No podéis siquiera imaginar lo vacío de mi existencia hasta el momento en que descubrí esta maravilla… Típico de la cocina turca y griega, el baba ganoush es un puré de berenjena con sésamo absolutamente delicioso.

Queda maravilloso con cualquier cosa, aunque con un pan injera sin gluten y low carb (o con cualquier primo suyo con un nombre más otomano/heleno) os elevará a la estratosfera del placer sensorial.

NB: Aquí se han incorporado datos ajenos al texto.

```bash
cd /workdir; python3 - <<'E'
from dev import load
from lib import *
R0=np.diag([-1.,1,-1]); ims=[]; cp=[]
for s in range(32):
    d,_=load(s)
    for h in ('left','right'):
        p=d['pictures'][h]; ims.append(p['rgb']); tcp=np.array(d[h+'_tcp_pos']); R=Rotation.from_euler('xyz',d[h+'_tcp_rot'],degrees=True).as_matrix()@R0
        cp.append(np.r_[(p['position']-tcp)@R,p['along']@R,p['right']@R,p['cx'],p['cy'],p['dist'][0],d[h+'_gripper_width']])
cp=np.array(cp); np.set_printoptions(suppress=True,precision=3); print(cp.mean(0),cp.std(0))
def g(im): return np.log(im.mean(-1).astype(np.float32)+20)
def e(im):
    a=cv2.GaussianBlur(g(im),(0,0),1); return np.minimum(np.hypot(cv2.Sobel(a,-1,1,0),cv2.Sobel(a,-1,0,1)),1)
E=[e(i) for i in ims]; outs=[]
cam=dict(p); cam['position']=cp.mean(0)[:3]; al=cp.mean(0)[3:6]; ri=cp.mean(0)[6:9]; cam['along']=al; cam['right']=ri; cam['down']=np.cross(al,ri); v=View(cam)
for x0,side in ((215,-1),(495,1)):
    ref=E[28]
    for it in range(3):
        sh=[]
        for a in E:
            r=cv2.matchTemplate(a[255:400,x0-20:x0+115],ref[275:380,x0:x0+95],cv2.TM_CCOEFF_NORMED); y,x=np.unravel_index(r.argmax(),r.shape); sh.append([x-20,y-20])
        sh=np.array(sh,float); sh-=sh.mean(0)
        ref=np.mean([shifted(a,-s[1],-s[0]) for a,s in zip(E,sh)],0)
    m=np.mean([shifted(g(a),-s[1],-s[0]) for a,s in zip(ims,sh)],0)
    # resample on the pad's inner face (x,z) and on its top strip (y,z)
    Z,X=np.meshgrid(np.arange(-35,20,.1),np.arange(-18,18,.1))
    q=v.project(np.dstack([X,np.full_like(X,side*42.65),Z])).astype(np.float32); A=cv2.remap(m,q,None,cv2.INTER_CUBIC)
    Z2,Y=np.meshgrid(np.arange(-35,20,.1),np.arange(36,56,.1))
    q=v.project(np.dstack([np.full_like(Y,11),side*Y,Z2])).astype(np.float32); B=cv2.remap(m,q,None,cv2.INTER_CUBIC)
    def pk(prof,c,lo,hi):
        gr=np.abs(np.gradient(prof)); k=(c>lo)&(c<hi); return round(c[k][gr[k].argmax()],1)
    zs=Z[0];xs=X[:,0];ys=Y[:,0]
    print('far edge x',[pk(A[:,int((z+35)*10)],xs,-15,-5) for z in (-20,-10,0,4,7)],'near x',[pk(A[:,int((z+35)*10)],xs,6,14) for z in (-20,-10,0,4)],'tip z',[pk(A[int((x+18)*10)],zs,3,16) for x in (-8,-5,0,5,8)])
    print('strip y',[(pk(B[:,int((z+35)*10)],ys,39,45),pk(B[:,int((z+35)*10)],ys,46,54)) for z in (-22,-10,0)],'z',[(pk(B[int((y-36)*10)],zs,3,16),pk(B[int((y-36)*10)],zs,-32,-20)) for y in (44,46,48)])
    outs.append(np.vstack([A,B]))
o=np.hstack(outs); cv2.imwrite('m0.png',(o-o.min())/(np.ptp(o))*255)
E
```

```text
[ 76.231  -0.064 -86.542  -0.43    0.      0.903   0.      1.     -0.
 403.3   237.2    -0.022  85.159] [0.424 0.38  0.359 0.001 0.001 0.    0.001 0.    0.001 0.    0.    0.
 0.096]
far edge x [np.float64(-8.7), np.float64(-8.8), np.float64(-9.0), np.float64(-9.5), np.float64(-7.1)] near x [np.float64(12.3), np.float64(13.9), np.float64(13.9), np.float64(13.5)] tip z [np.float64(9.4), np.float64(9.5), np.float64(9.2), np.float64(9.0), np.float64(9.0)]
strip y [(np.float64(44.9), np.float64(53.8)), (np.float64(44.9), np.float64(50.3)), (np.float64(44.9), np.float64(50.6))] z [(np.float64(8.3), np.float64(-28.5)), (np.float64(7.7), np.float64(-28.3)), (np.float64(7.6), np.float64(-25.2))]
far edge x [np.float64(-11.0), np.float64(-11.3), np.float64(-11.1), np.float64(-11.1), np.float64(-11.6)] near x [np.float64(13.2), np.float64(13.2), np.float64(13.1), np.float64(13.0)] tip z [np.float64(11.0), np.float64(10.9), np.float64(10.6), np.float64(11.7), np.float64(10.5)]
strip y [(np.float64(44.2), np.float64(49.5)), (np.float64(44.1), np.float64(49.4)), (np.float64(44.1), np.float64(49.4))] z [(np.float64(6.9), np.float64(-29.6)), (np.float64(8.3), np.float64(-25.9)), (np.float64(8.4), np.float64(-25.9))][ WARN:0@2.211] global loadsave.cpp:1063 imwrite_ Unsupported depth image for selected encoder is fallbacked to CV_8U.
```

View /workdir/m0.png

Procedo a contaros mi “receta infalible en 8 minutos”. Probadla y os aseguro que la idolatraréis igual que yo.

Necesitáis:

  • una berenjena hermosa
  • un diente de ajo
  • una cucharada de tahine (o crema de sésamo)
  • sal y zumo de limón o vinagre al gusto

Yo me limito a meter la berenjena entera (con un cortecillo para que no explote) en el microondas a máxima potencia 6-7 minutos. Una vez cocida, la corto en cachillos (no quitéis la piel, que para  vuestra microbiota intestinal será un festín¹) y la trituro con el resto de ingredientes. ¡Listo! 8 minutos bien empleados 😀

  1. Para los recelosos de la nada desdeñable cantidad de lectinas que os caerían si optáis por incluir la piel de la berenjena, el debate está abierto y aquí 🙂

No-zumo de desayuno low carb II (de infusión de escaramujo e hibisco)

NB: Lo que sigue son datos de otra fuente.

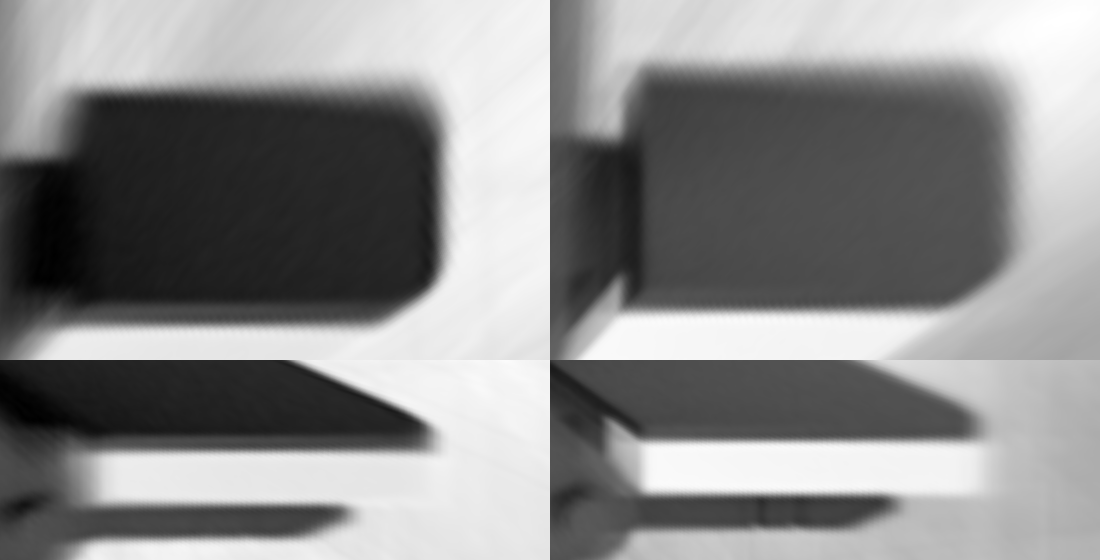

Sí, un zumo low carb. Qué hallazgo, por favor. Propiedades pro-sistema inmune aparte, me declaro fan incondicional de esta infusión color rubí de sabor intenso, ácido y dulzón. La encontré por casualidad cuando fui a por rooibos al Corte Inglés. Está deliciosa. Y si en modo infusión es un primor, ¡imaginad en modo refresco/no-zumo de desayuno!

También os diré que ni siquiera creo que sea necesario edulcorar la infusión, resulta deliciosa tal cual. Una bebida  harto refrescante sin azúcar, sin lácteos, vegana, low carb y sana a rabiar que hará que descartéis los zumos sin un atisbo de duda. ¡Probadla si podéis!